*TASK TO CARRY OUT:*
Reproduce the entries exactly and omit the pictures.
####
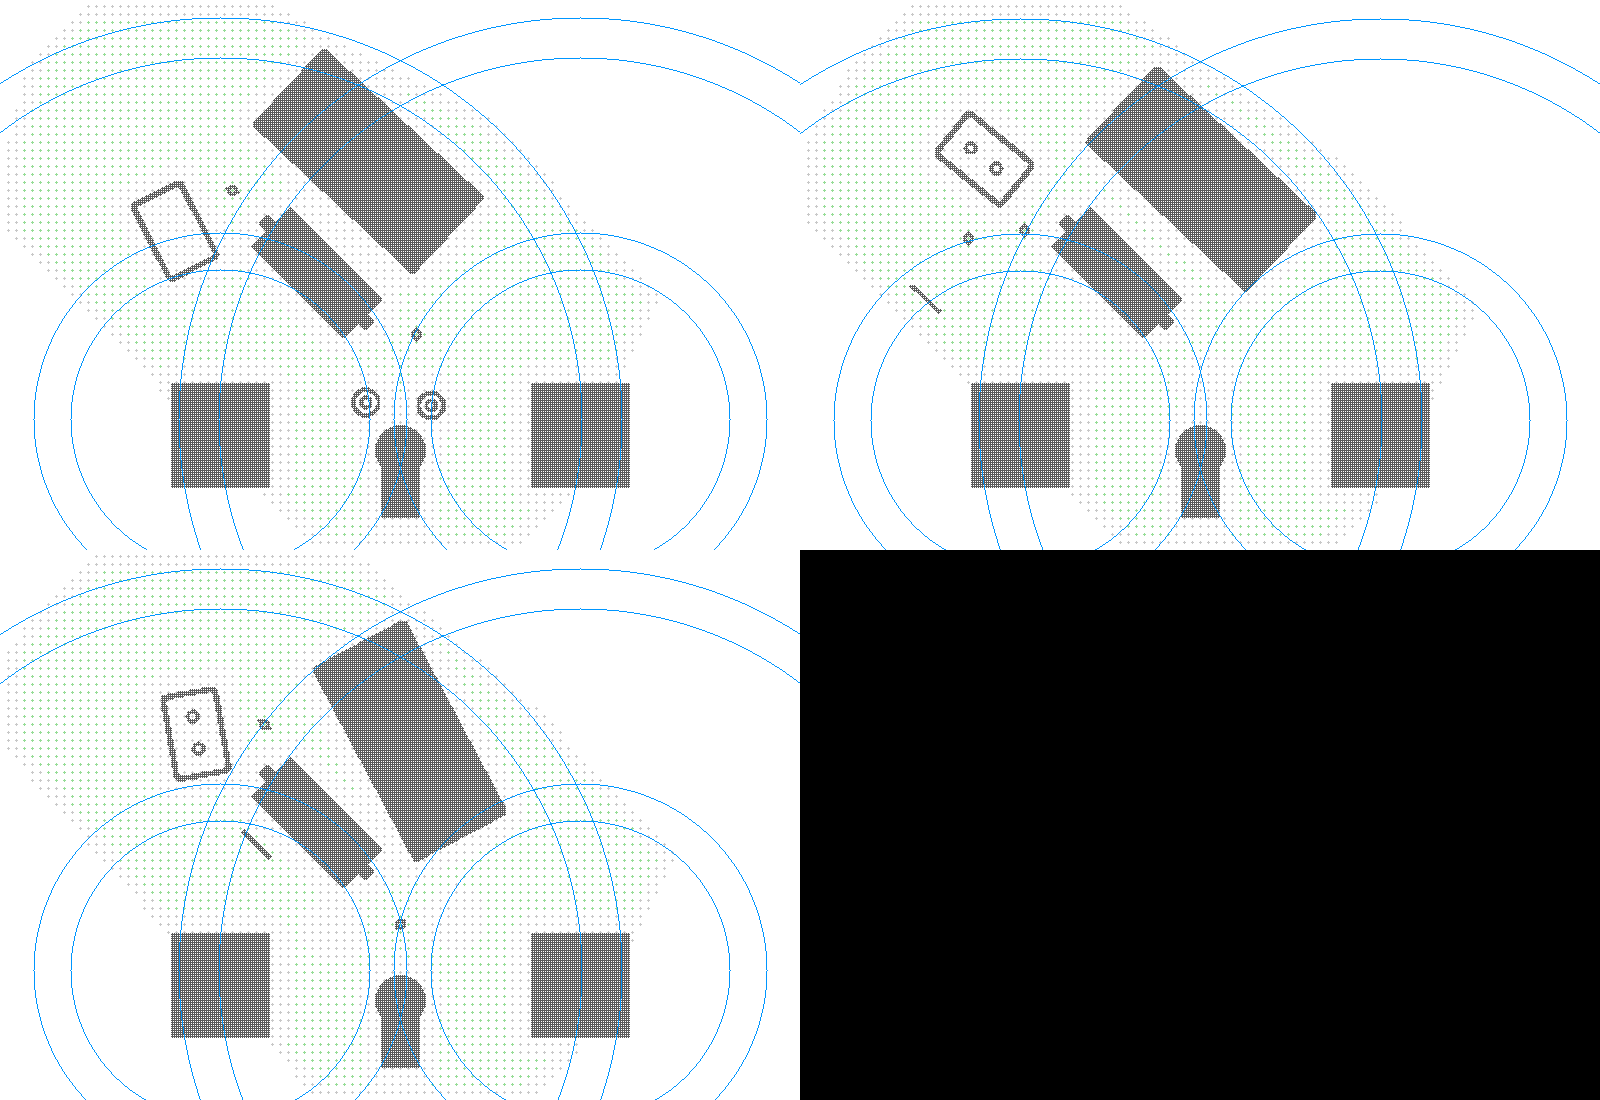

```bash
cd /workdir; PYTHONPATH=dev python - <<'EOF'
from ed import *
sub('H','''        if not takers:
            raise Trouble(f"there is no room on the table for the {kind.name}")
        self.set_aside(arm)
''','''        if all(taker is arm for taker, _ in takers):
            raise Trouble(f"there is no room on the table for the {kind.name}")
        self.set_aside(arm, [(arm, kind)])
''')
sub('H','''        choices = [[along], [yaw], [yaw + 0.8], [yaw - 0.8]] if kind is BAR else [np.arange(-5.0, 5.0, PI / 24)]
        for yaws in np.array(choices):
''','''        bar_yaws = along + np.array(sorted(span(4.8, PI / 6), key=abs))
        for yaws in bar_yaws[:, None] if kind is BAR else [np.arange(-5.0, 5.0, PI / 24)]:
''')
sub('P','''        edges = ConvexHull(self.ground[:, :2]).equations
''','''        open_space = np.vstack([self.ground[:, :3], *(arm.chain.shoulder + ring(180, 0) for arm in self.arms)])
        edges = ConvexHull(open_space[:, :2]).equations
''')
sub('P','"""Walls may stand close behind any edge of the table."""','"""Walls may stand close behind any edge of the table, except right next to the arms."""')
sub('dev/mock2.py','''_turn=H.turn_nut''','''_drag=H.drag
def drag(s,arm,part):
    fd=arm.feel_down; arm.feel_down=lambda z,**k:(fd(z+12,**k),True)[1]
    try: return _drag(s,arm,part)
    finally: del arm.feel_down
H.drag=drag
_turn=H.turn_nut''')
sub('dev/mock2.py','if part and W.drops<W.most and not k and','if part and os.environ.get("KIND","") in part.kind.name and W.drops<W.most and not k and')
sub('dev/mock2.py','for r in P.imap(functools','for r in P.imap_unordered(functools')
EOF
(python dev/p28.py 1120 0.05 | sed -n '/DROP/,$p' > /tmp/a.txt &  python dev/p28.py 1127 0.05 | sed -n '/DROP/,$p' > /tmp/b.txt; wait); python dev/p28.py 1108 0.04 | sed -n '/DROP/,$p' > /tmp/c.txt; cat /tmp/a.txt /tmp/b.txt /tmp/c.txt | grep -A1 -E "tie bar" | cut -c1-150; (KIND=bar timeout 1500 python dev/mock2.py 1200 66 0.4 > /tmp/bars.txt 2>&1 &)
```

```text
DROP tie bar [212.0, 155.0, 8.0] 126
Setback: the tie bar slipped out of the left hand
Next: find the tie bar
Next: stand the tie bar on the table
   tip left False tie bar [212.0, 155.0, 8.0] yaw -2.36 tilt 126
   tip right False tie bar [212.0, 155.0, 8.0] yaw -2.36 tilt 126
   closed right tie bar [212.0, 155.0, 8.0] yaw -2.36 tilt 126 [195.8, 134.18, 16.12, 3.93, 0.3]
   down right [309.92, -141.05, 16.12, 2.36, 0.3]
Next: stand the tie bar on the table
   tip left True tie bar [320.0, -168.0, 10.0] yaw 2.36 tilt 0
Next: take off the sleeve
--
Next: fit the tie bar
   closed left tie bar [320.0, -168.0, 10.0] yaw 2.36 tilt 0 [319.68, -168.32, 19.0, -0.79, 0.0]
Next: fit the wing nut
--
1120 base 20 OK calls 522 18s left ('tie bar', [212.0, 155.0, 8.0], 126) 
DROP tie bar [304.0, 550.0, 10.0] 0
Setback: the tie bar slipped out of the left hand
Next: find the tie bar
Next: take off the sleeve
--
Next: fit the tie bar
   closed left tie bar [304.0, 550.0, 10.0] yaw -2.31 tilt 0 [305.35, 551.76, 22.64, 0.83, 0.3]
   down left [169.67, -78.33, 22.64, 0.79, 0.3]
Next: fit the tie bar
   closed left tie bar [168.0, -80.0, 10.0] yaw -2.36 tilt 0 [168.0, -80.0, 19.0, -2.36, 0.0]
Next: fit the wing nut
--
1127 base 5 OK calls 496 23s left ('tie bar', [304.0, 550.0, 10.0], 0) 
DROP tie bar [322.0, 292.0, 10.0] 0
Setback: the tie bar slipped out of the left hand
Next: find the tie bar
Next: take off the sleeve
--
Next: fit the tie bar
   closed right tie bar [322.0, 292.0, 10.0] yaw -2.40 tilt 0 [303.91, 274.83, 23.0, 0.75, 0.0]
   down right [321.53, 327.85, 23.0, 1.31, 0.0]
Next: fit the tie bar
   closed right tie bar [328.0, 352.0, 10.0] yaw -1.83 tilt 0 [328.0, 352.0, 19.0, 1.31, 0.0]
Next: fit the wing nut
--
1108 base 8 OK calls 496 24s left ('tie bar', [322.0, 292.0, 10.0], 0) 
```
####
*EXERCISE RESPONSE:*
```bash
cd /workdir; PYTHONPATH=dev python - <<'EOF'
from ed import *
sub('H','''        if not takers:
            raise Trouble(f"there is no room on the table for the {kind.name}")
        self.set_aside(arm)
''','''        if all(taker is arm for taker, _ in takers):
            raise Trouble(f"there is no room on the table for the {kind.name}")
        self.set_aside(arm, [(arm, kind)])
''')
sub('H','''        choices = [[along], [yaw], [yaw + 0.8], [yaw - 0.8]] if kind is BAR else [np.arange(-5.0, 5.0, PI / 24)]
        for yaws in np.array(choices):
''','''        bar_yaws = along + np.array(sorted(span(4.8, PI / 6), key=abs))
        for yaws in bar_yaws[:, None] if kind is BAR else [np.arange(-5.0, 5.0, PI / 24)]:
''')
sub('P','''        edges = ConvexHull(self.ground[:, :2]).equations
''','''        open_space = np.vstack([self.ground[:, :3], *(arm.chain.shoulder + ring(180, 0) for arm in self.arms)])
        edges = ConvexHull(open_space[:, :2]).equations
''')
sub('P','"""Walls may stand close behind any edge of the table."""','"""Walls may stand close behind any edge of the table, except right next to the arms."""')
sub('dev/mock2.py','''_turn=H.turn_nut''','''_drag=H.drag
def drag(s,arm,part):
    fd=arm.feel_down; arm.feel_down=lambda z,**k:(fd(z+12,**k),True)[1]
    try: return _drag(s,arm,part)
    finally: del arm.feel_down
H.drag=drag
_turn=H.turn_nut''')
sub('dev/mock2.py','if part and W.drops<W.most and not k and','if part and os.environ.get("KIND","") in part.kind.name and W.drops<W.most and not k and')
sub('dev/mock2.py','for r in P.imap(functools','for r in P.imap_unordered(functools')
EOF
(python dev/p28.py 1120 0.05 | sed -n '/DROP/,$p' > /tmp/a.txt &  python dev/p28.py 1127 0.05 | sed -n '/DROP/,$p' > /tmp/b.txt; wait); python dev/p28.py 1108 0.04 | sed -n '/DROP/,$p' > /tmp/c.txt; cat /tmp/a.txt /tmp/b.txt /tmp/c.txt | grep -A1 -E "tie bar" | cut -c1-150; (KIND=bar timeout 1500 python dev/mock2.py 1200 66 0.4 > /tmp/bars.txt 2>&1 &)
```

```text
DROP tie bar [212.0, 155.0, 8.0] 126
Setback: the tie bar slipped out of the left hand
Next: find the tie bar
Next: stand the tie bar on the table
   tip left False tie bar [212.0, 155.0, 8.0] yaw -2.36 tilt 126
   tip right False tie bar [212.0, 155.0, 8.0] yaw -2.36 tilt 126
   closed right tie bar [212.0, 155.0, 8.0] yaw -2.36 tilt 126 [195.8, 134.18, 16.12, 3.93, 0.3]
   down right [309.92, -141.05, 16.12, 2.36, 0.3]
Next: stand the tie bar on the table
   tip left True tie bar [320.0, -168.0, 10.0] yaw 2.36 tilt 0
Next: take off the sleeve
--
Next: fit the tie bar
   closed left tie bar [320.0, -168.0, 10.0] yaw 2.36 tilt 0 [319.68, -168.32, 19.0, -0.79, 0.0]
Next: fit the wing nut
--
1120 base 20 OK calls 522 18s left ('tie bar', [212.0, 155.0, 8.0], 126) 
DROP tie bar [304.0, 550.0, 10.0] 0
Setback: the tie bar slipped out of the left hand
Next: find the tie bar
Next: take off the sleeve
--
Next: fit the tie bar
   closed left tie bar [304.0, 550.0, 10.0] yaw -2.31 tilt 0 [305.35, 551.76, 22.64, 0.83, 0.3]
   down left [169.67, -78.33, 22.64, 0.79, 0.3]
Next: fit the tie bar
   closed left tie bar [168.0, -80.0, 10.0] yaw -2.36 tilt 0 [168.0, -80.0, 19.0, -2.36, 0.0]
Next: fit the wing nut
--
1127 base 5 OK calls 496 23s left ('tie bar', [304.0, 550.0, 10.0], 0) 
DROP tie bar [322.0, 292.0, 10.0] 0
Setback: the tie bar slipped out of the left hand
Next: find the tie bar
Next: take off the sleeve
--
Next: fit the tie bar
   closed right tie bar [322.0, 292.0, 10.0] yaw -2.40 tilt 0 [303.91, 274.83, 23.0, 0.75, 0.0]
   down right [321.53, 327.85, 23.0, 1.31, 0.0]
Next: fit the tie bar
   closed right tie bar [328.0, 352.0, 10.0] yaw -1.83 tilt 0 [328.0, 352.0, 19.0, 1.31, 0.0]
Next: fit the wing nut
--
1108 base 8 OK calls 496 24s left ('tie bar', [322.0, 292.0, 10.0], 0) 
```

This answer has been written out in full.